As the inaugural volume in the University of Toronto Press's Studies in Atlantic Canada History, Jeffers Lennox's Homelands and Empires sets the bar extremely high for subsequent offerings in the series. In six extensively researched and well-written chapters, the book elucidates a process of competition and negotiation by which the Mi'kmaq, Wulstukwiuk, Passamaquoddy, Abenaki, French, and British sought to assert territorial sovereignty in northeastern North America over the first half of the eighteenth century – a process that culminated during the Seven Years' War when Nova Scotia, long a British "imperial fiction," was mapped definitively over French Acadia and began acquiring a geographic existence robust enough to threaten the Indigenous homelands of Mi'kma'ki, Wulstukwik, and the Dawnland. In charting and plumbing this process, Homelands and Empires highlights broader complexities in the history of European expansion and Indigenous resistance and opens promising avenues for future research.

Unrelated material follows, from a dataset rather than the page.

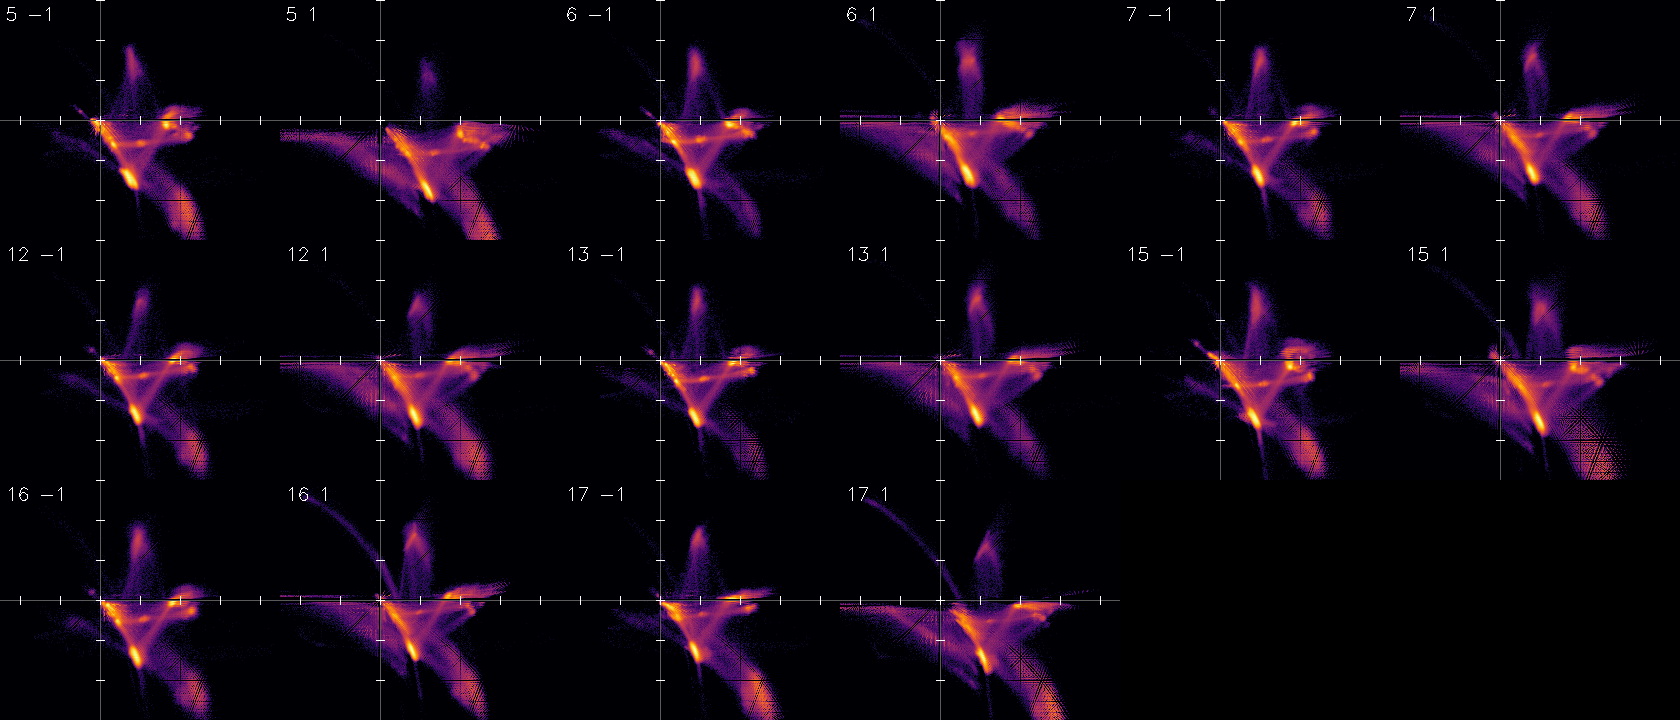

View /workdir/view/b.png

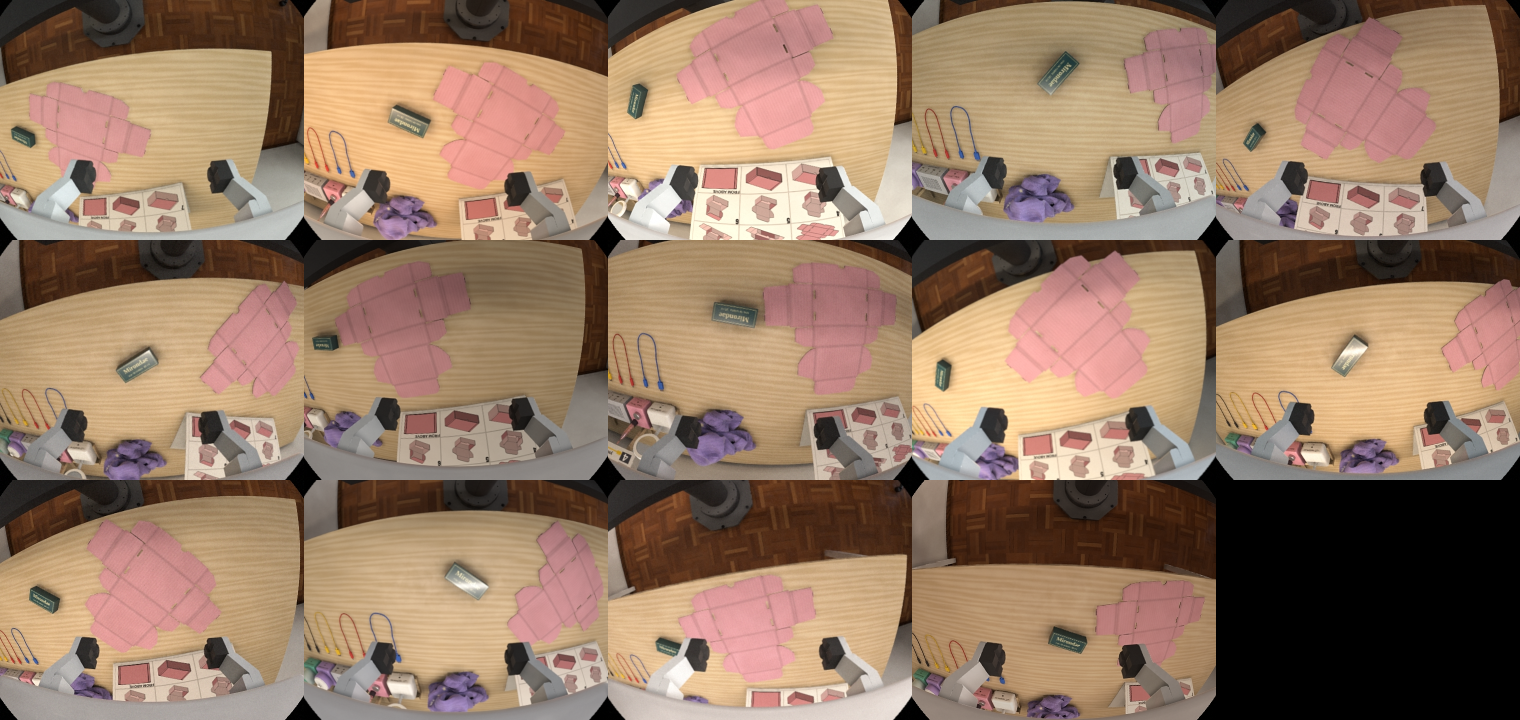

The book is particularly strong in its treatment of the production, consumption, and influence of French and British maps of Acadia and Nova Scotia. Beyond its survey of early cartography of the region – amply complemented by the inclusion of forty-one historical maps – the book presents a riveting analysis of the evolving role of maps in Franco-British diplomatic negotiations and in the shaping of public discourses of empire. It reveals ways in which a range of French and British actors – from officials in Versailles and London to readers of popular magazines – engaged with maps and used them to [End Page 107] support their imperial vision or to contest that of their competitors. Yet, as Homelands and Empires demonstrates so compellingly, maps of Acadia and Nova Scotia were mere projections of French and British territorial aspirations; they belied the presence and strength of the Indigenous peoples who effectively controlled the region beyond a handful of European pales. Indigenous peoples' intimate knowledge of their homelands, and their determination to defend them, posed a lasting challenge to European expansion and resulted in overlapping and competing geographic identities.

While striving for equal treatment of Indigenous and European actors, the book is confronted with the all-too-familiar methodological challenge of examining Indigenous histories through European sources. It seeks to reconstitute Indigenous perspectives and motives from land deeds, treaty records, correspondence between colonial and metropolitan officials, and settler-made transcriptions of Indigenous political and diplomatic statements, but rarely does it acknowledge – let alone, grapple with – the limitations of these sources or relate them to Indigenous oral, material, and toponymic records. Some sections are consequently unbalanced and under-developed, especially those that position Catholic missions as shared spaces where Mi'kmaq and French interacted peacefully and nurtured a common religious bond. These sections risk reifying missionary and colonial understandings and, therefore, call out for deeper, more sustained investigation.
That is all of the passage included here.